Shall we determine whether or not your sex life is inappropriate, Latis?

From the response given by Artemis…

I think we can alleviate some of your husband’s fears about genetic sexual attraction. While it has happened, it is rare, and not really something for anyone going into reunion to worry about.

GSA is not rare. Conservative estimates have one person experiencing GSA in 25% of reunions. Of course, it takes at least two to tango. But it happens often enough that it should not be something that is minimized or ignored by a reunion blog.

It is form of incest, no more common in normal reunions than incest is in normal families that have remained together.

Again, consanguineous sexual activity is not uncommon.

It is unfortunate a few sensational and shocking cases have garnered so much publicity, and that some people misinterpret fleeting thoughts and impulses as something dangerous and twisted.

GSA isn’t twisted, but it isn’t just fleeting thoughts or impulses, either. The response then goes on to disrespect Barbara Gonyo.

I have been involved for many years in support groups around reunion, and have never personally met anyone for whom this was a real problem.

You haven’t met someone who told you. And why would they? You don’t sound very helpful about this issue. For help, people can go to places like this blog or the GSA forum.

GSA is real and can be a problem in the following situations:

1. One person in a reunion is experiencing it, and another isn’t. Isn’t it always problematic when two people are interacting and one is intensely attracted to the other, but the other isn’t attracted in kind?

2. The feelings are mutual, but reunited do not want to act on it.
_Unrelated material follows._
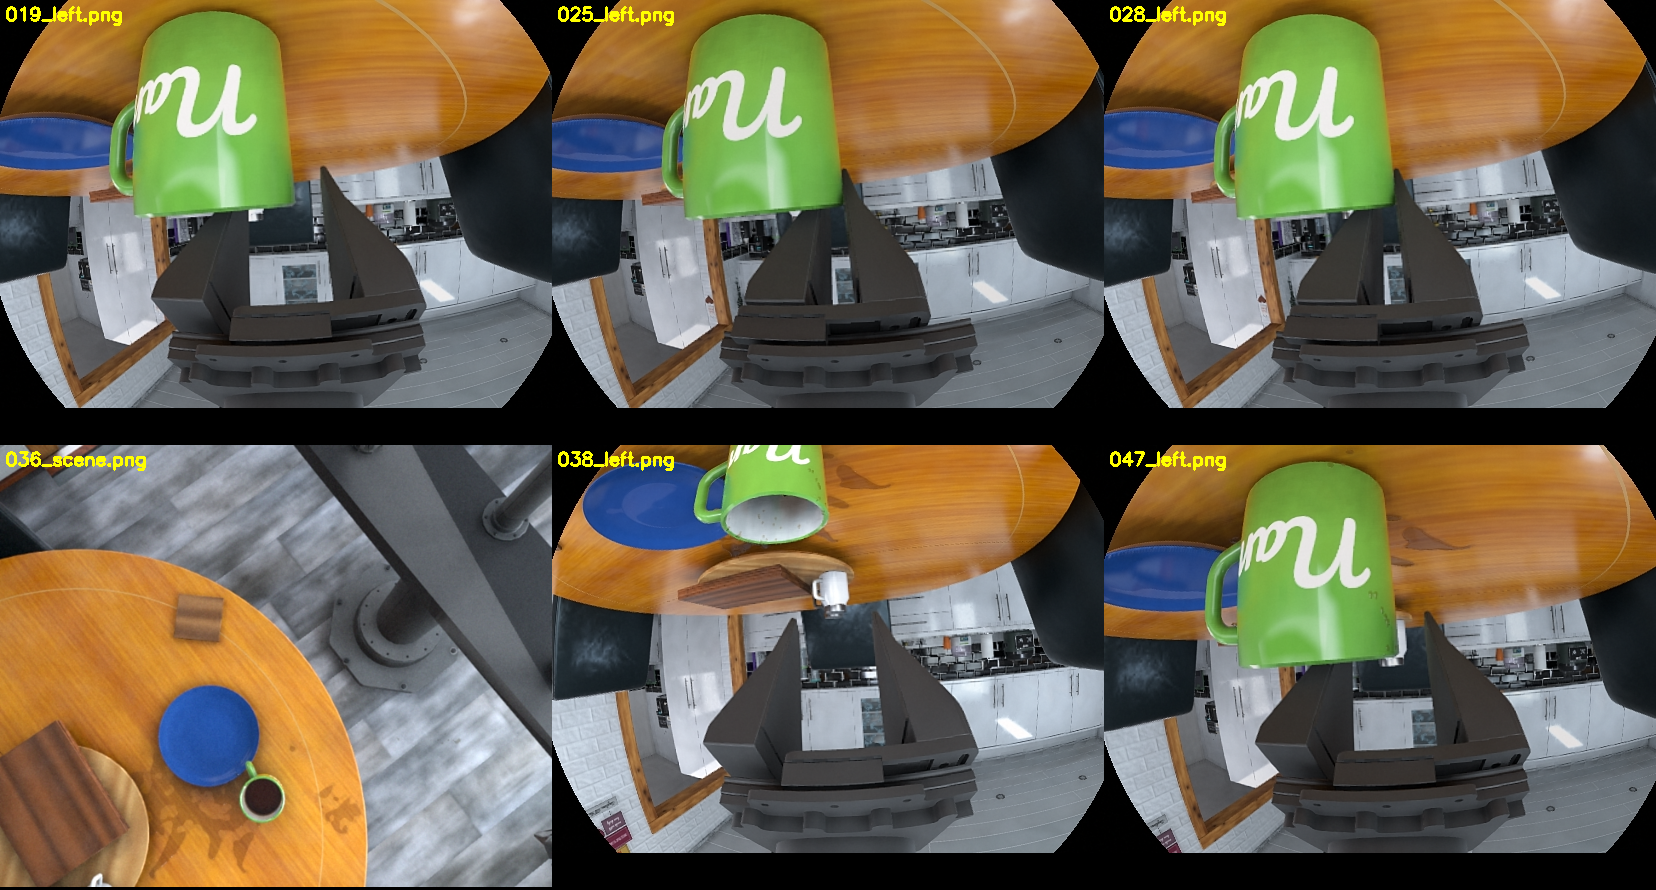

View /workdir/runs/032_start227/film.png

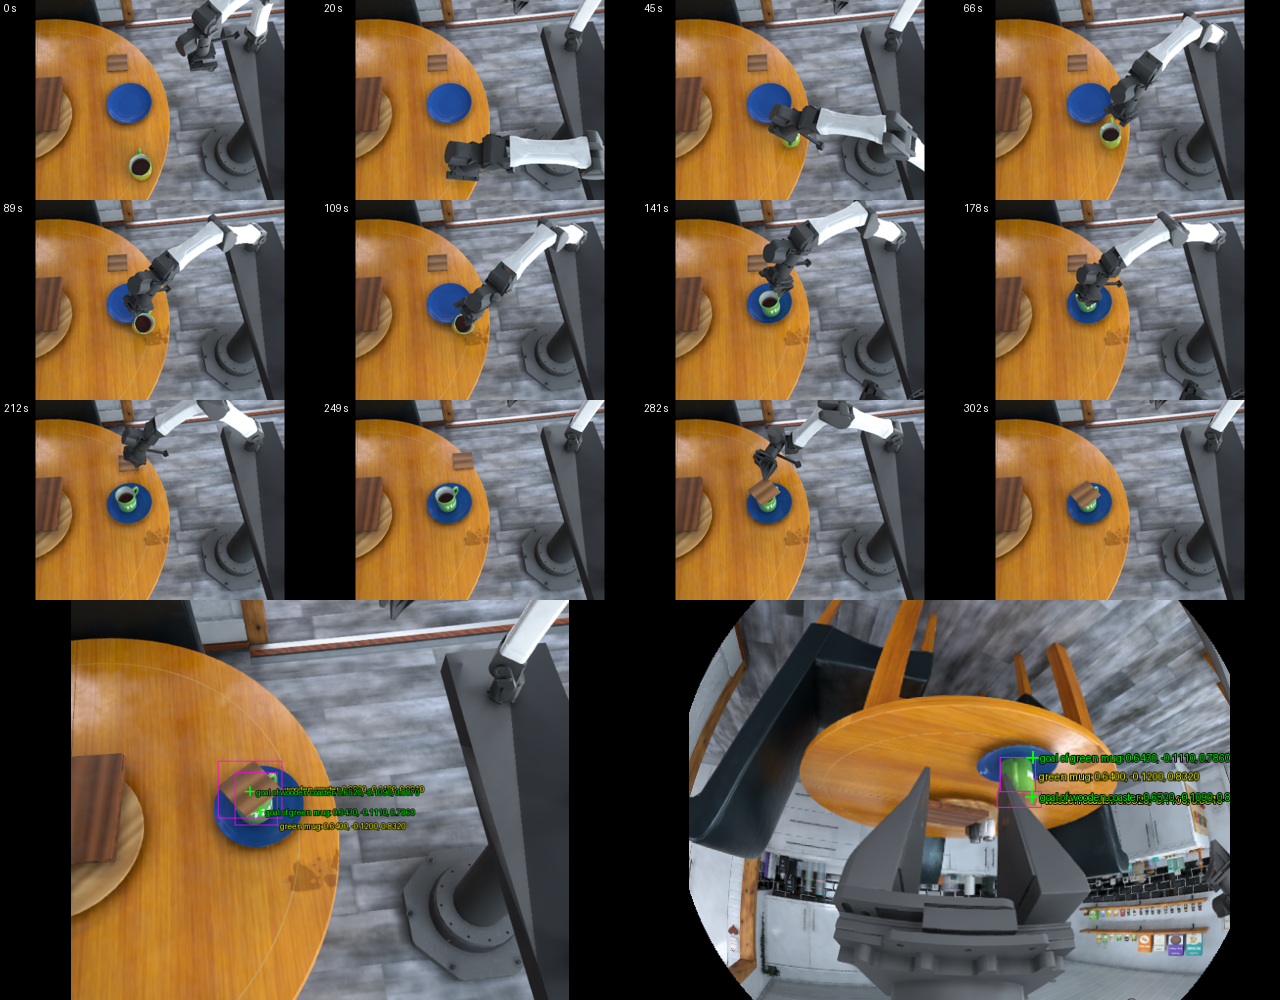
There are many reasons they may not want to act on their mutual attraction. Maybe they simply don’t want to “go there,” or go there anymore. Maybe they are feeling the external pressures not to go there. Maybe at least one of them is in a closed relationship.

3. They’re not going there, but others, such as a spouse, are sill hurt, upset, or worried or not understanding.

Bullying and discriminatory laws only make the situation worse. Adults who want to be together should have that right. Those who want help to deal with their feelings should be able to ask for it and get it, not dismissals and slurs.